Nunca olvidaré la primera vez que vi a Chiquito de la Calzada. Fue en los noventa y fue en un surrealista verano en Marbella. Estábamos en un hotel lleno de nórdicas en top-less y yo era un ávido joven en busca de experiencias. Una noche apareció con una de aquellas camisas de fantasía, andando a saltos y saludando a todo el mundo dos veces. Era Chiquito. Aquel tipo de patillas flamencas que parecía haberse inventado un lenguaje, que contaba unos chistes eternos y antiguos, pero el chiste daba igual, había verdad y sorpresa, delivery, pura filosofía surrealista como aquel verano de los noventa.

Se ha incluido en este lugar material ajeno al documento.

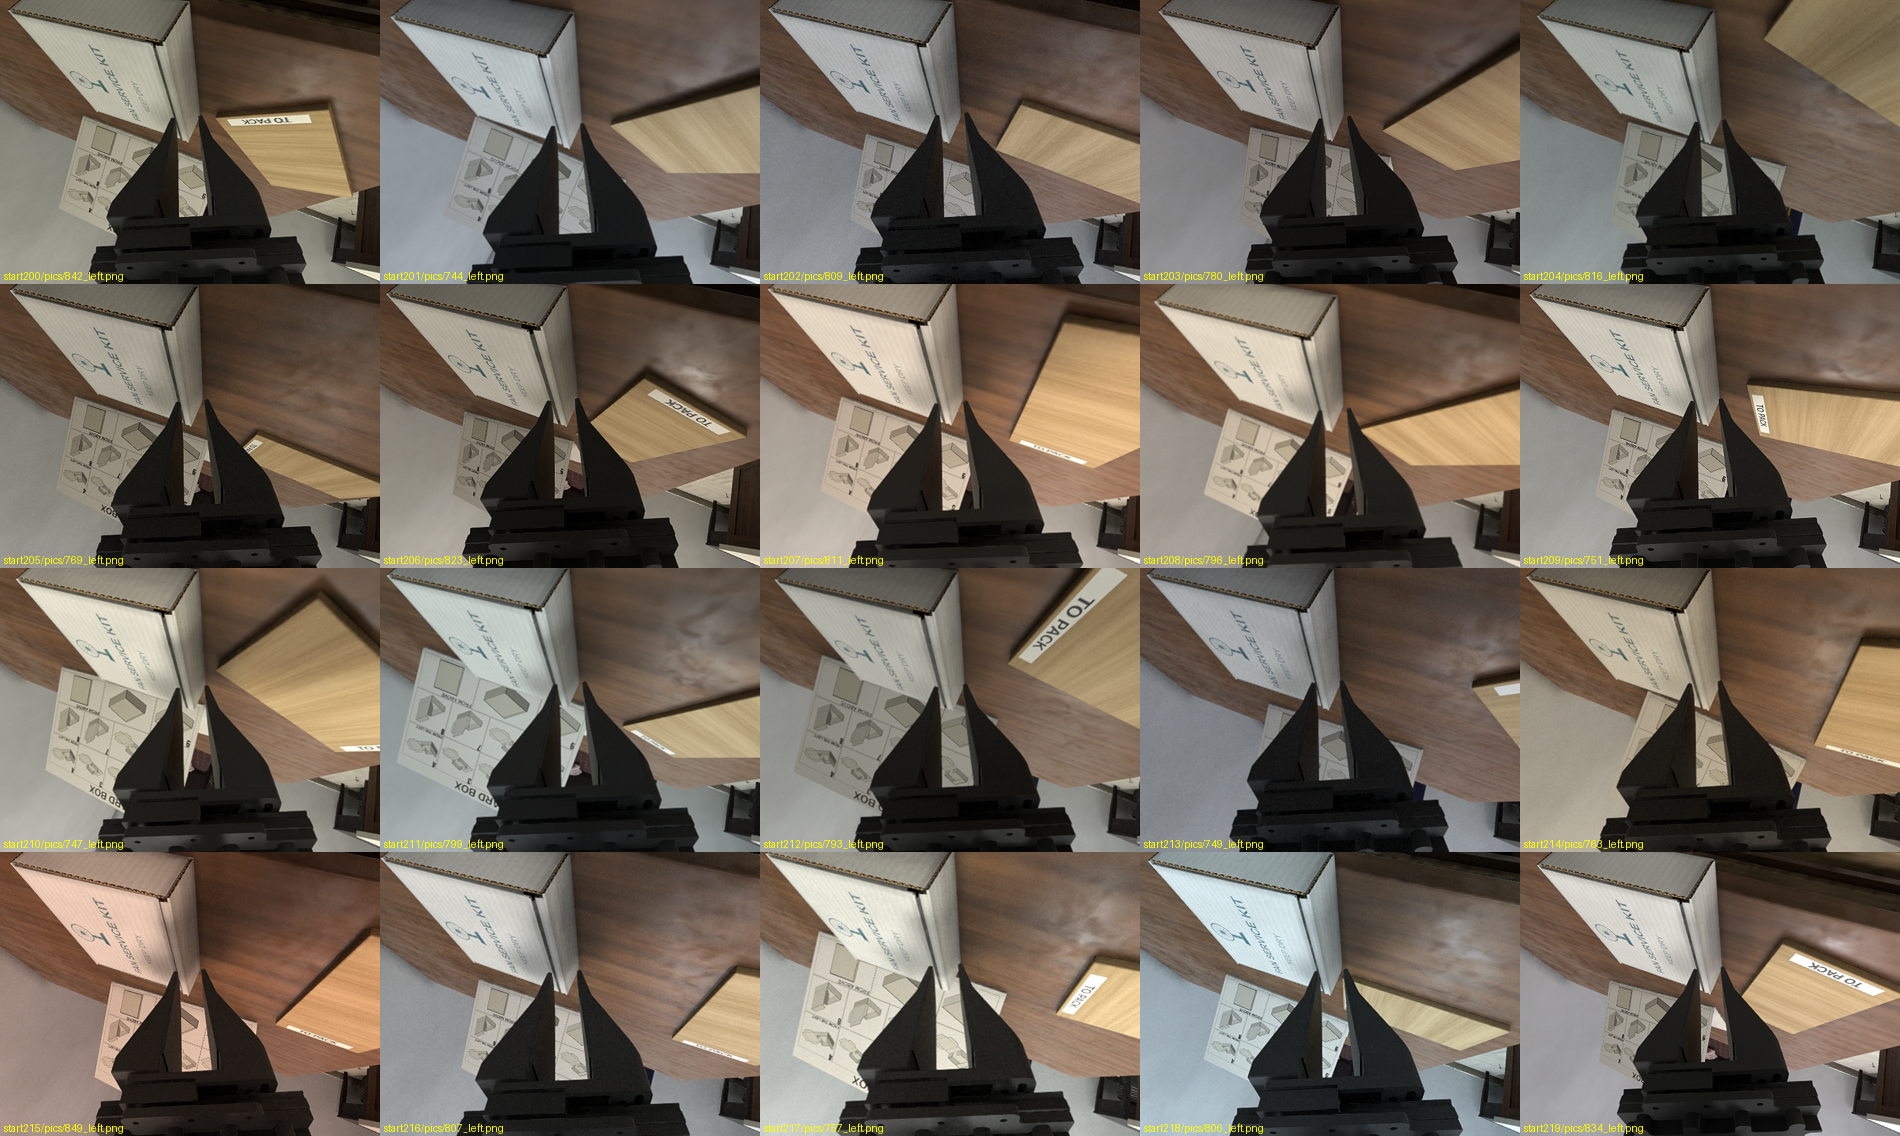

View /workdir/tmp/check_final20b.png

Humor en un hotel de Marbella, en los coches, en los probadores del Zara… Hay que hacer más el humor, en todos los sitios y a todas horas. El humor es libertad y depende del contexto. Se pueden hacer chistes de todo tipo pero no en cualquier sitio ni con todo el mundo. El mejor humor se ha hecho, de toda la vida, en las cafeterías de los tanatorios. El contexto, insisto, es fundamental. En la intimidad del salón de casa, por ejemplo, cuando sabes que no hay nadie más que tu pareja y tú, salen los mejores chistes, quizás los más salvajes, raros y oscuros, pero también los más sorprendentes y verdaderos, los que conectan, los que te hacen llorar de la risa y recuerdas.
Y fuera del salón, en la sociedad, también: más humor y más amor. No sé a quién escuché decir, una vez, que “el humor es un termómetro pero no un termostato”. O sea, mide la temperatura social pero con él no se pueden cambiar las cosas. El humor es la mejor herramienta de para analizar a una sociedad, para medir su nivel de tolerancia o resilencia, para saber nuestro estado de salud mental o definir nuestros miedos y precipicios. Hay que reírse de todo y de todos, y cuando digo de todos, por supuesto, digo de uno mismo el primero. Entender que uno mismo puede ser su propia parodia y la sociedad un chiste y no pasa nada, porque nunca pasa nada. Sí, amigos, casi todo es un chiste, aunque no tenga gracia, porque el humor ni siquiera tiene porque ser gracioso, como esta columna que, ya lo sé, no ha tenido ninguna gracia.